Which is how I found myself this Yom Haatzmaut on a hike with my family in the Gilboa Mountain Range. However, as we climbed along well-marked trails and looked out at a breathtaking view of the Jezreel Valley, we stepped on candy wrappers, potato chip bags, soda cans, and baby wipes. It was impossible to ignore. Even my kids commented on how disgusting it was!
And so, the week after Yom Haatzmaut, I started to pay more attention to the littering situation on my own yishuv. The results were embarrassing. Not as shameful as the hiking trail at the Gilboa, but unbelievably I consistently found popsicle wrappers, dirty napkins and paper cups strewn about—often with a trash can within meters!
And so, it seems many types Israelis have this littering trait in common. What I thought was such a cultural divide may turn out to be a commonality after all. Does this mean that Jewish Israelis are just as non-Western minded when it comes to environmental consciousness as Arabs Israelis? I think not. There does seem to be a difference to me in the way the garbage is left.

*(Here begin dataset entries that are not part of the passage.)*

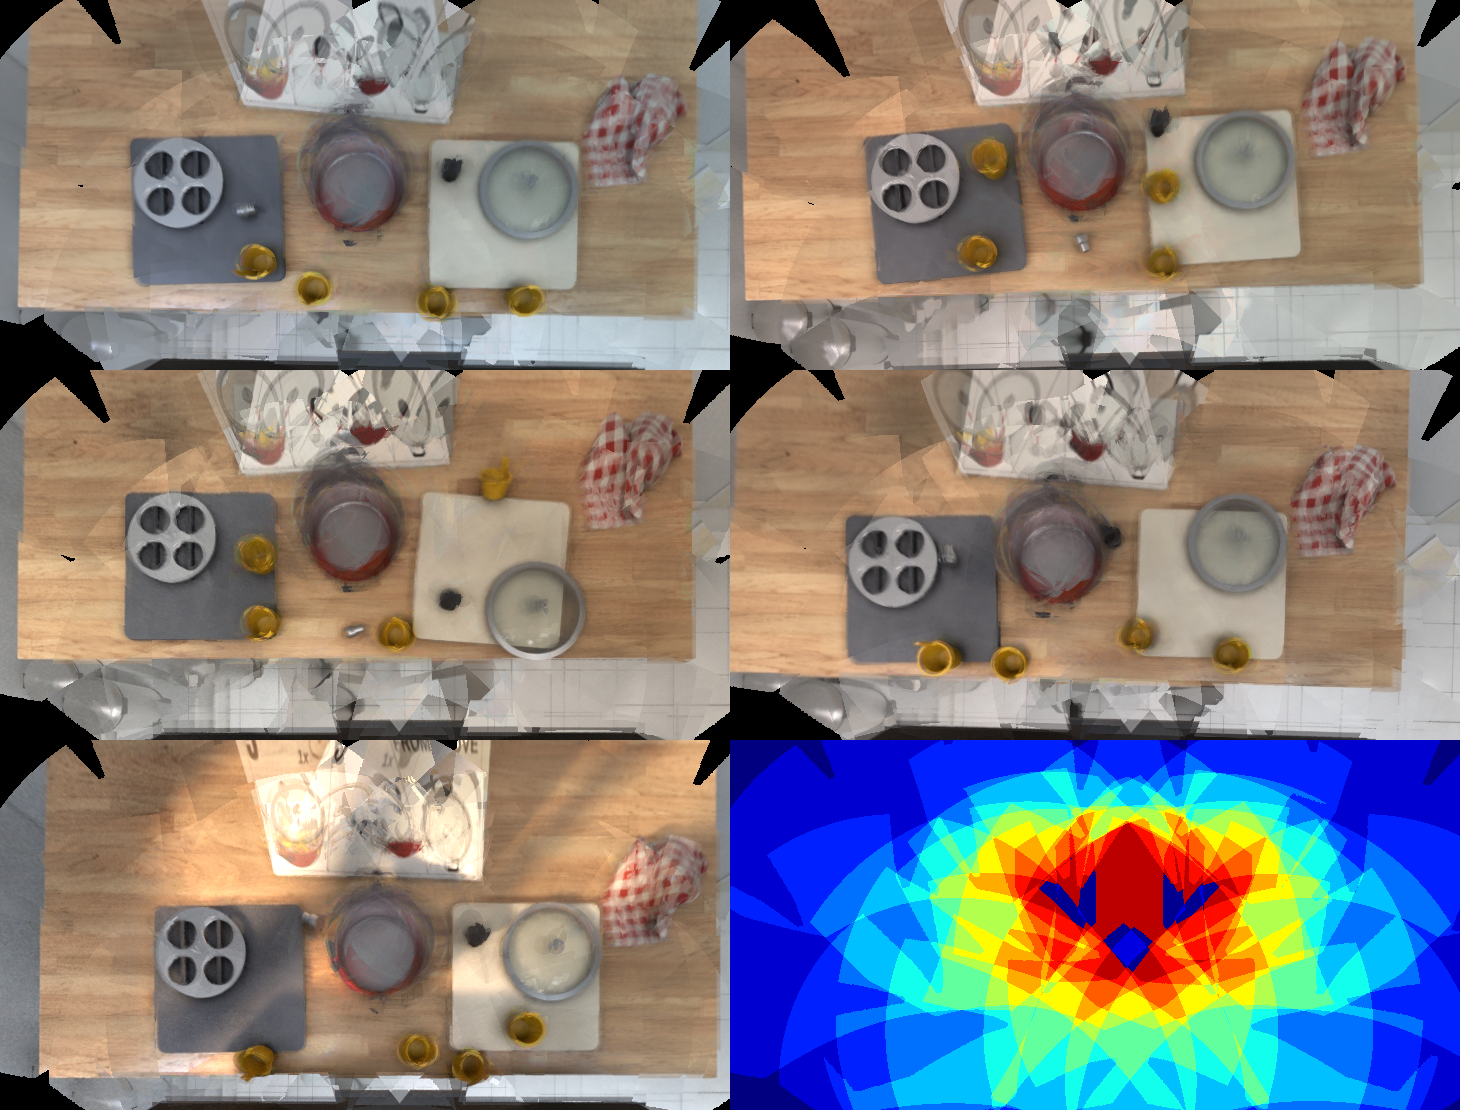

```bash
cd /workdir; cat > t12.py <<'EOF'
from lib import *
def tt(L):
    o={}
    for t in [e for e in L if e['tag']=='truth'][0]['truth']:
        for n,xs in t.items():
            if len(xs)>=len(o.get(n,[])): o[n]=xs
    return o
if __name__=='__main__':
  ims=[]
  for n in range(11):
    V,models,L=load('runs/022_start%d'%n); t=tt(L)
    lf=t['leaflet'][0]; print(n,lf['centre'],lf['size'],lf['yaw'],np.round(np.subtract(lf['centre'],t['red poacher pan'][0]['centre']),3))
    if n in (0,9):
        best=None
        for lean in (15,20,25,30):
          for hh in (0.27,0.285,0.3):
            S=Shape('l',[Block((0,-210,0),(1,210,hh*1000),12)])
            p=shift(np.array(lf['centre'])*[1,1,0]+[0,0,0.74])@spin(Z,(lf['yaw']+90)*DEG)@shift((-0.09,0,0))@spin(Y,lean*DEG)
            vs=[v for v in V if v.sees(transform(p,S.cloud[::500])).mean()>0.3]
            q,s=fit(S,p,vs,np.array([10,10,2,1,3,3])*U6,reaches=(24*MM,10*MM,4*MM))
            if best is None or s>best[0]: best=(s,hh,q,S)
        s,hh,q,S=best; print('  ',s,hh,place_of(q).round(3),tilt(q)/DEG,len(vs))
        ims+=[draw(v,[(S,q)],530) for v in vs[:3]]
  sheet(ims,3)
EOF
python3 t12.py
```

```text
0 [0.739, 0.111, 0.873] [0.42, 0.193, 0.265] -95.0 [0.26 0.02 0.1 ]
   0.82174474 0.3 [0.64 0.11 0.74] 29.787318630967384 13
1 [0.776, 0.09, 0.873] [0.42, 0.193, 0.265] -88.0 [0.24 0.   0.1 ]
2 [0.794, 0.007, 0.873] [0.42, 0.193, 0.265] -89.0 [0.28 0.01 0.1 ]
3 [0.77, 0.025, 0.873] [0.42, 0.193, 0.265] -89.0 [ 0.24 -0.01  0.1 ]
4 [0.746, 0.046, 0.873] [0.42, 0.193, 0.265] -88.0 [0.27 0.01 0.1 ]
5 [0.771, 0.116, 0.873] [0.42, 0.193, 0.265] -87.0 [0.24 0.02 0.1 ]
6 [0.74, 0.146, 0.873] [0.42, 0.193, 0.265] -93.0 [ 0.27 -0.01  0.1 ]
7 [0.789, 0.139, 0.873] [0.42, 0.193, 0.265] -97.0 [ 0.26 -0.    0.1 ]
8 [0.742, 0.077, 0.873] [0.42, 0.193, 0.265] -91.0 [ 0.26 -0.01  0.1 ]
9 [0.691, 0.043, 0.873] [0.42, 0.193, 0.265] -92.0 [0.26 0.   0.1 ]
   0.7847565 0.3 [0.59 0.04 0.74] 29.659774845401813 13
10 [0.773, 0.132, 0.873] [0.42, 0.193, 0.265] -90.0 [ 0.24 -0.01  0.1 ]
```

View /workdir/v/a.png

It seems to me that most Jewish Israelis are aware that when they litter it is wrong, while most Arab Israelis don’t seem to realize littering is even a problem. So which is worse? The screw-you-I-will-throw-my-garbage-wherever-I-want-to-and-let-someone-else-pick-it-up-for-me-attitude that seems to be the case of many Jewish Israeli litterers, or the I-don’t-care-if-the-parks-and-fields-are-dirty-as-long-as-my-house-is-clean attitude that seems to be the case of so many Arab Israeli litterers? Probably the former is worse, since at least the latter leaves room for hope that with education their attitudes can change, while the former points to a deeper problem of entitlement and self-centeredness that is more difficult to change.
Either way, it seems Arab and Jewish Israelis alike know how to trash this tiny country. So, if one day we do manage to set aside our political differences and arguments over who was here first, who suffered more, and who started the fight in the first place, these two populations may find they have more similarities than differences and can enjoy together littering the very land over which they fought.
Until then, I will keep a low profile on Independence Day and continue to pick up other people’s trash each morning—not only on my walk in the valley between Hannaton and Bir el Muksar, but also on the path in my own yishuv as I walk my kids to gan.